This article is in response to, and
supplemental to, the article on ZDNetAsia: "4
tips for buying 'big' software," by Patrick Gray - as posted
in TechRepublic on 5 May, 2010.
I've observed well over a
hundred negotiations where enterprises spent tens of millions of
dollars for highly complex software (and/or hardware). In parallel
actions I've seen thousands of small to medium-sized companies spend
enormous percentages of hard-won revenue for products they didn't
need, couldn't effectively use, and shouldn't have touched. In
virtually every case, the enterprise or company making the purchasing
has been hammered by supplier negotiating teams.
Here's a few issues
to consider BEFORE dropping all your spare bucks on big money
technology goods and/or services. Also, keep in mind, if you genuinely want to reduce the costs and risks of business technologies, you can take a wide range of simple, cost-effective actions. BUT, you have to commit to actually DOING asset management - merely talking about the game will not help you gain value.

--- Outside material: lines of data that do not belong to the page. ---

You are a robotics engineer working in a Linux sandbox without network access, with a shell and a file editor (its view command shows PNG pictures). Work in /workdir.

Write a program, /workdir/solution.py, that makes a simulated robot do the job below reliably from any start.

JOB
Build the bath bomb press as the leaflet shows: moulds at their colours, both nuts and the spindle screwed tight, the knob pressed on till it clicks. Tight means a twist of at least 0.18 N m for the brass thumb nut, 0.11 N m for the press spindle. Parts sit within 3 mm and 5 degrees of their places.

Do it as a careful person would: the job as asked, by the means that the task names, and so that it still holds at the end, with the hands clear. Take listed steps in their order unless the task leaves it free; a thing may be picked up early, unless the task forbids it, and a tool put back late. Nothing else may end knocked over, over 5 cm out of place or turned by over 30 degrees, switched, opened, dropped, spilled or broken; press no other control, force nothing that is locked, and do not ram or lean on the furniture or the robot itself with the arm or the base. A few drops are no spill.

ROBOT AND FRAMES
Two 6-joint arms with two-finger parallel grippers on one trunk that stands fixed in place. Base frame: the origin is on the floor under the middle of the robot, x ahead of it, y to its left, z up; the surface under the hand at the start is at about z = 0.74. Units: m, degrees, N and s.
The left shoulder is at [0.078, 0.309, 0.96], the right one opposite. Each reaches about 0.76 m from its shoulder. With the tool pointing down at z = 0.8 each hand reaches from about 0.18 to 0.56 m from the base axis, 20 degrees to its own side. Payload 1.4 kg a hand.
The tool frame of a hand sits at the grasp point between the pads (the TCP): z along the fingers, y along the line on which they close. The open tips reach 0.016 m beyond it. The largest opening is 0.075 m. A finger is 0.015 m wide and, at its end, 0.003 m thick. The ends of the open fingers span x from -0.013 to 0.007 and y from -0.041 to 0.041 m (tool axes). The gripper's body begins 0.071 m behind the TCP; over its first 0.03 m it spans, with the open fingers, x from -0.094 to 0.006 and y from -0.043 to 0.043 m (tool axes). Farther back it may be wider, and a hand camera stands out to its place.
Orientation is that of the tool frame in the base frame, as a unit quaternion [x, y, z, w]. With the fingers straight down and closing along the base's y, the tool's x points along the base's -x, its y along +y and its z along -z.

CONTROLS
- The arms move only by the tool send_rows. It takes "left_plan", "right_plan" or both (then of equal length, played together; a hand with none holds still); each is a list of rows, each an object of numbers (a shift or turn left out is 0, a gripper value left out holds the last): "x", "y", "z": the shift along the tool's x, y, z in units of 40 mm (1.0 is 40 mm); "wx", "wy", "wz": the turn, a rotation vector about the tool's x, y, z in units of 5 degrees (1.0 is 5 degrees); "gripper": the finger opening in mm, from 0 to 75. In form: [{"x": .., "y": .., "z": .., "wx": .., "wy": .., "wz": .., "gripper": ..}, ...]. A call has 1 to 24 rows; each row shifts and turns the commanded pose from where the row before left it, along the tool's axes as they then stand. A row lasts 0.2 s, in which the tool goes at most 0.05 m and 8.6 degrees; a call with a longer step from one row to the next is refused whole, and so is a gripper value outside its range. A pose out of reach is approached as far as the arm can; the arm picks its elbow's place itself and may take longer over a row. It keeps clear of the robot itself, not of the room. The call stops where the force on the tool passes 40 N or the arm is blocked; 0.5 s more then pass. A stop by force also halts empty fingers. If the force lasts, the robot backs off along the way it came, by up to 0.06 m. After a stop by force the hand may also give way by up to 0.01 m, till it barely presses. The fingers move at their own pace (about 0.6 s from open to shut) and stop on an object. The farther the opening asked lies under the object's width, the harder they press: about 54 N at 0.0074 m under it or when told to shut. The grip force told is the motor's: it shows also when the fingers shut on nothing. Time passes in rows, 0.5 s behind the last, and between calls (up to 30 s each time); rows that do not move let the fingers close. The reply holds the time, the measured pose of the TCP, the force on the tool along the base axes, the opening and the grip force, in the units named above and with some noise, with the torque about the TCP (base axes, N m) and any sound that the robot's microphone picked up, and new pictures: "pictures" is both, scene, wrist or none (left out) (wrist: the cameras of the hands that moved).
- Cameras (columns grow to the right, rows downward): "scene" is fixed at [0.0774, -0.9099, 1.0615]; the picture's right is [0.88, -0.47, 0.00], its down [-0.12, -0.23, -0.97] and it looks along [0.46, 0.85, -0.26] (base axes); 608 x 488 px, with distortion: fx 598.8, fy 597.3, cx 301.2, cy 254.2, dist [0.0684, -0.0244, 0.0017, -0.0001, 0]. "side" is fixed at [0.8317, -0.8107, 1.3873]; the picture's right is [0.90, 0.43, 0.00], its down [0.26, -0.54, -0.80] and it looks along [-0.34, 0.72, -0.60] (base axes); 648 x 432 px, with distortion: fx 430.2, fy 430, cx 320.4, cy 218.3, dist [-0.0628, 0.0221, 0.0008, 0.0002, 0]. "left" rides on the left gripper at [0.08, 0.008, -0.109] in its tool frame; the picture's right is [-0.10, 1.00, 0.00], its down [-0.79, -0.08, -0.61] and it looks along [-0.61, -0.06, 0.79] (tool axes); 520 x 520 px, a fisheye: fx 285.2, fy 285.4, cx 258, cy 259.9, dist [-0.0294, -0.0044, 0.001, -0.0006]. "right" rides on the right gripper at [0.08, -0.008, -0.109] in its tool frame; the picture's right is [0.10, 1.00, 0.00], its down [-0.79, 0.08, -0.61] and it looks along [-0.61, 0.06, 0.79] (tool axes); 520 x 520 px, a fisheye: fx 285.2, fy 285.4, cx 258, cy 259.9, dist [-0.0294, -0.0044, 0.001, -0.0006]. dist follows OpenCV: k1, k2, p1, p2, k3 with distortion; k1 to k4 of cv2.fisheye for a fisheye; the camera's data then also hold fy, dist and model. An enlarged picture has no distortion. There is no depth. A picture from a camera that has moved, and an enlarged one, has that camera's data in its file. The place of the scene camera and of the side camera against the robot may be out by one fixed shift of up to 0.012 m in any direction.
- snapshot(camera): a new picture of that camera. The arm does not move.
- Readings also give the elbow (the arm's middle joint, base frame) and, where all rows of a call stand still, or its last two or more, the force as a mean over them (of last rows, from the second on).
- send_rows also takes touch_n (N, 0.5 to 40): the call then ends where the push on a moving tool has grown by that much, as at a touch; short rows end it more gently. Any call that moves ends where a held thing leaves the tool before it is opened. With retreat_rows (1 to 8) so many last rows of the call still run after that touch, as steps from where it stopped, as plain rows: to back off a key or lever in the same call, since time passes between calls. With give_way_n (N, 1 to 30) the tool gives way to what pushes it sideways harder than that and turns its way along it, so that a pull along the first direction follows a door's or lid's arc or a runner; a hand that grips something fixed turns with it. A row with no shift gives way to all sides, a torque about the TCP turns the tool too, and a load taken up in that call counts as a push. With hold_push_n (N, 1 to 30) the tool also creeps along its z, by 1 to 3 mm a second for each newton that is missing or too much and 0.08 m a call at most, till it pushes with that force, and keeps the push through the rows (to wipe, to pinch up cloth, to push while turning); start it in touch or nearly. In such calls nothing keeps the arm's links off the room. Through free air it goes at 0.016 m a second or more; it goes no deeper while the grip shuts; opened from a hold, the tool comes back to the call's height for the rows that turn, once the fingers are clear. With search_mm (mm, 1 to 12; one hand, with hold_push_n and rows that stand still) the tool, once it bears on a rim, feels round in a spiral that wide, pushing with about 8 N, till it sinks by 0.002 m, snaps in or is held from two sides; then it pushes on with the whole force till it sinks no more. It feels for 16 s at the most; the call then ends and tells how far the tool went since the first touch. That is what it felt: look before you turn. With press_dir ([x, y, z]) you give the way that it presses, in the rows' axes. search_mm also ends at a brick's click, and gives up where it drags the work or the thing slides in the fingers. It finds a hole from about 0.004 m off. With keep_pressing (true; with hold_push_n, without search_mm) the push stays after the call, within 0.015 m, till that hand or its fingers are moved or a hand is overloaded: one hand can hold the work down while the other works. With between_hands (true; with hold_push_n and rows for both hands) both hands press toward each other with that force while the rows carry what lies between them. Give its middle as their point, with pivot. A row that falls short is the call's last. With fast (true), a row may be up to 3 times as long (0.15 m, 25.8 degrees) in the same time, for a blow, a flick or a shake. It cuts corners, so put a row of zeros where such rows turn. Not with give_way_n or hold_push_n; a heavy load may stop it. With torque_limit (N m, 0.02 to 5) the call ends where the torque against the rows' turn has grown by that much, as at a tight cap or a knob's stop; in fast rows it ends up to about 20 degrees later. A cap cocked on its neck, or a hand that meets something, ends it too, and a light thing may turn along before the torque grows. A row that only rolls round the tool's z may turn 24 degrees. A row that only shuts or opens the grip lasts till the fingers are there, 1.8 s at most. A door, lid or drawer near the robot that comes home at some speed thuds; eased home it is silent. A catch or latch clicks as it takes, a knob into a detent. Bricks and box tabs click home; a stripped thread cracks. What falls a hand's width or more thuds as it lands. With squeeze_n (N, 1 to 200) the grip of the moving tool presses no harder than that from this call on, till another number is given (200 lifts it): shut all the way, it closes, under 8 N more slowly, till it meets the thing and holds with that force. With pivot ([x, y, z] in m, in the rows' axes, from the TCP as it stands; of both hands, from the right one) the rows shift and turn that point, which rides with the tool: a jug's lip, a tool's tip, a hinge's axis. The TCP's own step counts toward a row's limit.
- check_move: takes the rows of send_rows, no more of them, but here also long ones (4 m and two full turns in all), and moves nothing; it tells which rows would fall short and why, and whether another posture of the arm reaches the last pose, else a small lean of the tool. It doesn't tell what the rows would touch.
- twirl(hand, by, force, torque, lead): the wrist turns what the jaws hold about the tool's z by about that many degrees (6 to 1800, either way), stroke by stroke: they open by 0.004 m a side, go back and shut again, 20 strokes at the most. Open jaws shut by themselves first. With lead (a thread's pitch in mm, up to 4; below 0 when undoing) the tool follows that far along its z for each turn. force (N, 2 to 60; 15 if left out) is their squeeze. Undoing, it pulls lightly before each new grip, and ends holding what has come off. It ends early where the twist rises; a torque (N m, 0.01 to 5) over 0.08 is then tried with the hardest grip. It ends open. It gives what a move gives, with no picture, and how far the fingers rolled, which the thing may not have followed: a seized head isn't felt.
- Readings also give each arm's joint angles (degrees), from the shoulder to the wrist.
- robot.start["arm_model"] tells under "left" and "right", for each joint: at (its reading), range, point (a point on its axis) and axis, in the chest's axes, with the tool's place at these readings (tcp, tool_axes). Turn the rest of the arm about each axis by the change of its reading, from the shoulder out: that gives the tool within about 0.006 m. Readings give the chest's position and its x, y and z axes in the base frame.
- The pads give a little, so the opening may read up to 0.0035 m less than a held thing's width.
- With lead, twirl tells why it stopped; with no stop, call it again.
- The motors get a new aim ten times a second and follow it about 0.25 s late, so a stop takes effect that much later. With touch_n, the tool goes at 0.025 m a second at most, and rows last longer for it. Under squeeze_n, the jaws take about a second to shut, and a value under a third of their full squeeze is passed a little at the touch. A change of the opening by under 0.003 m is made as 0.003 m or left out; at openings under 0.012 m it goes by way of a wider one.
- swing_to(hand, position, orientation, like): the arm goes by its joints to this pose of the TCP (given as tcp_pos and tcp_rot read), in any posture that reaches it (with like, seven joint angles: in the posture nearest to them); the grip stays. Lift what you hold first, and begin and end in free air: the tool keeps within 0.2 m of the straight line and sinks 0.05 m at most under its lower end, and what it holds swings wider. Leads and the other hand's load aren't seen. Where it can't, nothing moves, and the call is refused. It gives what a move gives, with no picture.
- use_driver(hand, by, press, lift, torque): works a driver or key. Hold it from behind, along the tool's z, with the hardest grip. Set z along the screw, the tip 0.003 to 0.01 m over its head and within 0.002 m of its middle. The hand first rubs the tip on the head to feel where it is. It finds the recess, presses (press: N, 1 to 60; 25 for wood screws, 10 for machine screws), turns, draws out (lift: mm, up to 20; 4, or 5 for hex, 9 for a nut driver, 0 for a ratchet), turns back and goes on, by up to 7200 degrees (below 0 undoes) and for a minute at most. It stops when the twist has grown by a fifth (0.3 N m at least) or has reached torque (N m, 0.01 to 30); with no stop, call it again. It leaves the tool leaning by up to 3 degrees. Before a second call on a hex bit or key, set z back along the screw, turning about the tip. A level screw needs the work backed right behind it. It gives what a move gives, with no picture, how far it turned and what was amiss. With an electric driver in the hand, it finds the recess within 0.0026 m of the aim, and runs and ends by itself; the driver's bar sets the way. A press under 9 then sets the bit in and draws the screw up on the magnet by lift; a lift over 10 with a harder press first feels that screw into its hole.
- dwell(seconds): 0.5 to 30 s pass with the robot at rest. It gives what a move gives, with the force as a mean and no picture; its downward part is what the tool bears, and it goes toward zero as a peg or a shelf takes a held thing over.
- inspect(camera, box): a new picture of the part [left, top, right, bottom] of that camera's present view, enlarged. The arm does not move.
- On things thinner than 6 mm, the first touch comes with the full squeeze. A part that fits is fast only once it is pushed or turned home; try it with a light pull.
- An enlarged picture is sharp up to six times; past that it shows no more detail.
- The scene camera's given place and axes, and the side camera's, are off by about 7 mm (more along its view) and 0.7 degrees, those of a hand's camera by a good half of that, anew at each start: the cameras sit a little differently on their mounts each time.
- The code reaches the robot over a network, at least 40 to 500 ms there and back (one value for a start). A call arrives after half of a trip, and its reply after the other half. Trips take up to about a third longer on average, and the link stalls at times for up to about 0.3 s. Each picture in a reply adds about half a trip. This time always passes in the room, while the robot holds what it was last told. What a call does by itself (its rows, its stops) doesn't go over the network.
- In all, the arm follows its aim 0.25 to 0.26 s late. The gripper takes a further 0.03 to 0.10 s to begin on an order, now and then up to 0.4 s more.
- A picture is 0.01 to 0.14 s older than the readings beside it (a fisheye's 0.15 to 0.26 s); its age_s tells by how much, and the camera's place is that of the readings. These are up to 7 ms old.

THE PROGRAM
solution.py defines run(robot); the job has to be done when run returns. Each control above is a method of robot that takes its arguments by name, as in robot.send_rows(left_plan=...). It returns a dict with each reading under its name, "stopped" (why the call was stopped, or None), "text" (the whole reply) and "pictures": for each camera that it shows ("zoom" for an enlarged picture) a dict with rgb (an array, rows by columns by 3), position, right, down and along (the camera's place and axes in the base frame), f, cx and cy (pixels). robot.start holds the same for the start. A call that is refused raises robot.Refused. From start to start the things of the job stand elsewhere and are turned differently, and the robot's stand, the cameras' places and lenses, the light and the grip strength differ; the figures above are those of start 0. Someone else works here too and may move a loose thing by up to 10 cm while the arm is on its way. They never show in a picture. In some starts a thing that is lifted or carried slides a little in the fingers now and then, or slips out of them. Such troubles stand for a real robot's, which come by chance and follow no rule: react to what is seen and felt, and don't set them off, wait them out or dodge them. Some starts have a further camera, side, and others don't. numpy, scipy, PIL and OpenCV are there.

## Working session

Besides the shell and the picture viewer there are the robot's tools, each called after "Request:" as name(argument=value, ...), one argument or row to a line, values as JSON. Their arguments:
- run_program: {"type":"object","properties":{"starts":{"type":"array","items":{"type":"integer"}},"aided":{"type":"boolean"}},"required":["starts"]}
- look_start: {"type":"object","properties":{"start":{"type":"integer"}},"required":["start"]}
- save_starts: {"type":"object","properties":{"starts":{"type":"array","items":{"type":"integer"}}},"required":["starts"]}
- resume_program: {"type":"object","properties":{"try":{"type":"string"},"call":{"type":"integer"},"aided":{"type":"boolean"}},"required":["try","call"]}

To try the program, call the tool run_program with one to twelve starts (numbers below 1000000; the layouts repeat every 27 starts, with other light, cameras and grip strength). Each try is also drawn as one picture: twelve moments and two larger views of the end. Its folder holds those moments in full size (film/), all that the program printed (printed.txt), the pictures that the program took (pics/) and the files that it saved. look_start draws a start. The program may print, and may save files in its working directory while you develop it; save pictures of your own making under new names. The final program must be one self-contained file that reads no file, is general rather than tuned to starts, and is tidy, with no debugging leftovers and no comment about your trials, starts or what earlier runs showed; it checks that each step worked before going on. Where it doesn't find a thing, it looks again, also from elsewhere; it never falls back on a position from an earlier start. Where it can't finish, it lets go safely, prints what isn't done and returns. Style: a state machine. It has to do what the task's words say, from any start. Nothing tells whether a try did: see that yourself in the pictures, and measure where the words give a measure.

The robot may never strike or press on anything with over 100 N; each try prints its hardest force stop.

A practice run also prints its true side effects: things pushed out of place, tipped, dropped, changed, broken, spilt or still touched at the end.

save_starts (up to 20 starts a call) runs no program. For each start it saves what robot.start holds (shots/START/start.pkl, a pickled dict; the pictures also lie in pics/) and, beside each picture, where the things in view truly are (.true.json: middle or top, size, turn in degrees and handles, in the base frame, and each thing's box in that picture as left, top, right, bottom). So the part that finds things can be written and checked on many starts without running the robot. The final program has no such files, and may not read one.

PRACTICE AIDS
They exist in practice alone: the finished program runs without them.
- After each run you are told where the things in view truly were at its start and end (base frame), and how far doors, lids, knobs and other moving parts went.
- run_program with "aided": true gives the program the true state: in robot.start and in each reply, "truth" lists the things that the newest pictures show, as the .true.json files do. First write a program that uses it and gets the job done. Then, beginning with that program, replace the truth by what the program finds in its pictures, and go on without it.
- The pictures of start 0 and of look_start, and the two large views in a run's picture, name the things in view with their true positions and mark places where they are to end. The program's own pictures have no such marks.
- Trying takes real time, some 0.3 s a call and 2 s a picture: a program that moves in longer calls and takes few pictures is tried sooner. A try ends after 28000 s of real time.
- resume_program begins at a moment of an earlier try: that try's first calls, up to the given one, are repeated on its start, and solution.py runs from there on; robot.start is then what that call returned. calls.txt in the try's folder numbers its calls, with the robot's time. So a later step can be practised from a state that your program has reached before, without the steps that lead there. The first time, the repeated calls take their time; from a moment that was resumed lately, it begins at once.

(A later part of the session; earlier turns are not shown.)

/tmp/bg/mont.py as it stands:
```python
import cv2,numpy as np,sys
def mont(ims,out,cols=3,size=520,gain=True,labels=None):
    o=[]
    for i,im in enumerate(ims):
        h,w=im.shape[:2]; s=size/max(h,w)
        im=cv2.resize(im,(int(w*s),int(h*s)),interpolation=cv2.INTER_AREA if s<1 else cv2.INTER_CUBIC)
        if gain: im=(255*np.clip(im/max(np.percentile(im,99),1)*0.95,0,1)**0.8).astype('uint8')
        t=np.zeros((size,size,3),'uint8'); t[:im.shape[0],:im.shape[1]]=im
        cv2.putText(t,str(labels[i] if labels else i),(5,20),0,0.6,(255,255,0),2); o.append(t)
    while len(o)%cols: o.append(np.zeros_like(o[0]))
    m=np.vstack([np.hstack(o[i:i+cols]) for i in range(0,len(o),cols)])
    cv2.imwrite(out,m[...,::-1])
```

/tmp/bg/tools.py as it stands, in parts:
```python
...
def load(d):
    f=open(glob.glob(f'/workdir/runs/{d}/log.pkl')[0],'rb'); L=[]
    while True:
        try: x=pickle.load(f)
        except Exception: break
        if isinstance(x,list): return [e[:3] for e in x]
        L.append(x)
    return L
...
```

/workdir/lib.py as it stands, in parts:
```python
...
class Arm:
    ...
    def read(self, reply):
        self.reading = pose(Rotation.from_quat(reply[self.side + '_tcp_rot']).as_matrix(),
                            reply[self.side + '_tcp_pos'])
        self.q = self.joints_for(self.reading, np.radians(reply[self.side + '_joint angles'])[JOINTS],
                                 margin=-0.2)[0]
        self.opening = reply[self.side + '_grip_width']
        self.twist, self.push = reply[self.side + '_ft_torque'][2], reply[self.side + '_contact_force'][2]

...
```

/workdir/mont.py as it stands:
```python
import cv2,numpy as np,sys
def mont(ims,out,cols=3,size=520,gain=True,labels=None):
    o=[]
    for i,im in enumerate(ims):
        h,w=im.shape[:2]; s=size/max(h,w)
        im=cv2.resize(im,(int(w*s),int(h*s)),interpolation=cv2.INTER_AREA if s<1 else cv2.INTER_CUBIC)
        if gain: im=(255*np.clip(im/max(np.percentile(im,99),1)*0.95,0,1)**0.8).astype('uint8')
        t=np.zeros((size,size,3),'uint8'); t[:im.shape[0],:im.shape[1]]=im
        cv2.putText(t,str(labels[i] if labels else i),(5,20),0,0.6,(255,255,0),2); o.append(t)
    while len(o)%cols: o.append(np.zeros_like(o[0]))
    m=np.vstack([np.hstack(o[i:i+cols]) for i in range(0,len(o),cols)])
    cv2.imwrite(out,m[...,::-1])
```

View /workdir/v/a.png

Nobody is permitted to speak with ANY
supplier about the project - PERIOD!
Why do I bring this up? Because,
time after time, I've seen people come back from conferences or
conventions where they have "found the perfect product to solve
all our problems."
Major violators of this rule?
Technical people and management. Rein them in BEFORE they damage
your options.
Result? The supplier already knows
precisely what your project looks like; its schedule; its budget;
who will be on the internal team; and who will be part of the
decision tree.
Since the supplier has also
conveniently learned the details of ALL your requirements, their
product or service is going to somehow magically fit exactly inside
your needs analysis.
When - not if - this happens, you can kiss negotiations
goodbye - because you will have no leverage with this supplier.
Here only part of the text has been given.